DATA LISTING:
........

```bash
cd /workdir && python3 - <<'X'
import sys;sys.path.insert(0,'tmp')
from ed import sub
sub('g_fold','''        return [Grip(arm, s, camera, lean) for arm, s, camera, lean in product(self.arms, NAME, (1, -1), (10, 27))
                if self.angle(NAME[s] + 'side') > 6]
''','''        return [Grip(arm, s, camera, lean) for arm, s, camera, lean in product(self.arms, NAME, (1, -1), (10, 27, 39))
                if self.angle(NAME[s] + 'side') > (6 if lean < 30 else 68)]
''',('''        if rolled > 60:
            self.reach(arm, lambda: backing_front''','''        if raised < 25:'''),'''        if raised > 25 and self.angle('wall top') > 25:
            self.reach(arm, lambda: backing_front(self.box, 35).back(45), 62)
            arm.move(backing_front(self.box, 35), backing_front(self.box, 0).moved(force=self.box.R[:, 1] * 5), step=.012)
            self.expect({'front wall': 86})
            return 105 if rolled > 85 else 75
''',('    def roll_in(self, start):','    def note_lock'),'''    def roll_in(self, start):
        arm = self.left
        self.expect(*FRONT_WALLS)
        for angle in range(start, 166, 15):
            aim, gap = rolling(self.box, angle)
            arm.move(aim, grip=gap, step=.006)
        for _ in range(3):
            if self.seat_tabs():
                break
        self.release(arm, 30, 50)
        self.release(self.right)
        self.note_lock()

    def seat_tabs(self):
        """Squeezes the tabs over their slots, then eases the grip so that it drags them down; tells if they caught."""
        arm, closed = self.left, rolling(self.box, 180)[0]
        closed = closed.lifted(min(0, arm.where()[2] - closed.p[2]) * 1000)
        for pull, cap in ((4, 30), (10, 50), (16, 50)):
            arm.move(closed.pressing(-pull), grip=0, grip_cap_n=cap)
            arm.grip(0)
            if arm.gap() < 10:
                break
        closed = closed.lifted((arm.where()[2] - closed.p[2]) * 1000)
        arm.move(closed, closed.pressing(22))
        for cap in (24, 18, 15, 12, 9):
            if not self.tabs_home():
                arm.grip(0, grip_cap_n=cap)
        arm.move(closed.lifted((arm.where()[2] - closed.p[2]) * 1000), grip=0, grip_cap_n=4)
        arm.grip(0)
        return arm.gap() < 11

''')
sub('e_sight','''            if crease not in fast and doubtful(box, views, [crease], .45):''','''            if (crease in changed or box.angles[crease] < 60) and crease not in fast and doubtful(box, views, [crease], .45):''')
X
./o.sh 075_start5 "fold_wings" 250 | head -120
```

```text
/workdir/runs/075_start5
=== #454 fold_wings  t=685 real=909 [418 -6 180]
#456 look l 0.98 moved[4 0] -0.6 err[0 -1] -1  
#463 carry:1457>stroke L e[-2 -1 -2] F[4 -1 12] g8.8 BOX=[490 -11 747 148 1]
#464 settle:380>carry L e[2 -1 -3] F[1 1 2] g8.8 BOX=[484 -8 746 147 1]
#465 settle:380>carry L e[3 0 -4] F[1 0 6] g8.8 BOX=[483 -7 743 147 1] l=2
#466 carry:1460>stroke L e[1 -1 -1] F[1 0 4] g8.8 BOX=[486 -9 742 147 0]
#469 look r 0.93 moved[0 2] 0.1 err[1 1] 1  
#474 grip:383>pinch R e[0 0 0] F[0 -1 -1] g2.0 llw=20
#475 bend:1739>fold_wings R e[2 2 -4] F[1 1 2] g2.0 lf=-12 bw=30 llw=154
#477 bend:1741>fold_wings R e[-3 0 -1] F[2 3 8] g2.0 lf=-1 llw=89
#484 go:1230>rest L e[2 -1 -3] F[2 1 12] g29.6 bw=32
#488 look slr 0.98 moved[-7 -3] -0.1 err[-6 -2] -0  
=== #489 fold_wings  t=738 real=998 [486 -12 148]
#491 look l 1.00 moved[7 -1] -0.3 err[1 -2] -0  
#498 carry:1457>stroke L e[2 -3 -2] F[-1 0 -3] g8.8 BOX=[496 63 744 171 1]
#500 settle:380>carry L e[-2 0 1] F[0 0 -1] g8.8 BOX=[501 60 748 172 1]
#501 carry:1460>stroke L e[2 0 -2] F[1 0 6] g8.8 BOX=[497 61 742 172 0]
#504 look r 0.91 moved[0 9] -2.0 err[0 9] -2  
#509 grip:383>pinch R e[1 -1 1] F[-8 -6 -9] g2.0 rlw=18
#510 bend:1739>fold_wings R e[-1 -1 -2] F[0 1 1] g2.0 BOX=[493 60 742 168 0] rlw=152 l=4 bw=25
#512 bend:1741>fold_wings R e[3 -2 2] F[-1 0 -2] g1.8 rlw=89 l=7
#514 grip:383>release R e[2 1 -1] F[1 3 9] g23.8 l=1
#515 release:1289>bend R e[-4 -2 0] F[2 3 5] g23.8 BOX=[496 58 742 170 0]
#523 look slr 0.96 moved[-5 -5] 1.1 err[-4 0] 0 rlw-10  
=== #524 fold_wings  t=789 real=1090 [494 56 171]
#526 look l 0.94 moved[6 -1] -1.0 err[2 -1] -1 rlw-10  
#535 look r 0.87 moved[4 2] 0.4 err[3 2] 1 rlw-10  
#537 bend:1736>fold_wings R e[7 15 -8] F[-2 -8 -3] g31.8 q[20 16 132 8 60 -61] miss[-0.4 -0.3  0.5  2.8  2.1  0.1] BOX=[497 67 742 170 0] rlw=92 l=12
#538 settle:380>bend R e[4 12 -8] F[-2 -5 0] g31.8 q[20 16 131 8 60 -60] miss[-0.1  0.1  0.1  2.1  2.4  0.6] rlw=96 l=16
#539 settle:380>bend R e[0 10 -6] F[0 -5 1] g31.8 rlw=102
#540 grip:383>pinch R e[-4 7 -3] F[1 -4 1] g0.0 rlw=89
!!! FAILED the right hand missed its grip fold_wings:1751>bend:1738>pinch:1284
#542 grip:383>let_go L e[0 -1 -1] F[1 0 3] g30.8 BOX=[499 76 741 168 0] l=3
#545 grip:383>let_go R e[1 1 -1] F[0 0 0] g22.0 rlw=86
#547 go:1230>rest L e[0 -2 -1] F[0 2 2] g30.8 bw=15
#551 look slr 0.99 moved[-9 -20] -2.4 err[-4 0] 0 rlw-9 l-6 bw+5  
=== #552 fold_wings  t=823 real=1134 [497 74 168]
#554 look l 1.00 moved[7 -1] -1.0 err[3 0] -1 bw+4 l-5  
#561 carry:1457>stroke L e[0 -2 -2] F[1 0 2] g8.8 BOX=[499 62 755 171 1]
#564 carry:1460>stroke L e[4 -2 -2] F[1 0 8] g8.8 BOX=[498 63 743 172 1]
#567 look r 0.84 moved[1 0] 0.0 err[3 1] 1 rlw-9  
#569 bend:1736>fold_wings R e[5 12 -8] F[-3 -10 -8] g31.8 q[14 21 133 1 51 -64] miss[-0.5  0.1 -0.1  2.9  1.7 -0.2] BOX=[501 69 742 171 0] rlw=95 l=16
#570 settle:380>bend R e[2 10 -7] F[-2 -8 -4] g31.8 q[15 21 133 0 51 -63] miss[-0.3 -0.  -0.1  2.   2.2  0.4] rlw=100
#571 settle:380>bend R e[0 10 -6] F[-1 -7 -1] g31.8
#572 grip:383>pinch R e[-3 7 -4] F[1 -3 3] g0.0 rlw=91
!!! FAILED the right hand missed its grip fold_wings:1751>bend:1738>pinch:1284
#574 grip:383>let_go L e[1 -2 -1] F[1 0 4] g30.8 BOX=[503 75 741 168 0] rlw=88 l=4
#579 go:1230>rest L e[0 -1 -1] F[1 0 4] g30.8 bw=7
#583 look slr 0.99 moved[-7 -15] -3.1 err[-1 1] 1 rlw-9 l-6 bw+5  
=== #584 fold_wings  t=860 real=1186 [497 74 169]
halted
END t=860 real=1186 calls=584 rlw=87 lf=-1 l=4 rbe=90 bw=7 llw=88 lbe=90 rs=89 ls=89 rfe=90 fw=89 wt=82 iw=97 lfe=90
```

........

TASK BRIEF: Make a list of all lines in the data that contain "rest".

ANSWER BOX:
#484 go:1230>rest L e[2 -1 -3] F[2 1 12] g29.6 bw=32
#547 go:1230>rest L e[0 -2 -1] F[0 2 2] g30.8 bw=15
#579 go:1230>rest L e[0 -1 -1] F[1 0 4] g30.8 bw=7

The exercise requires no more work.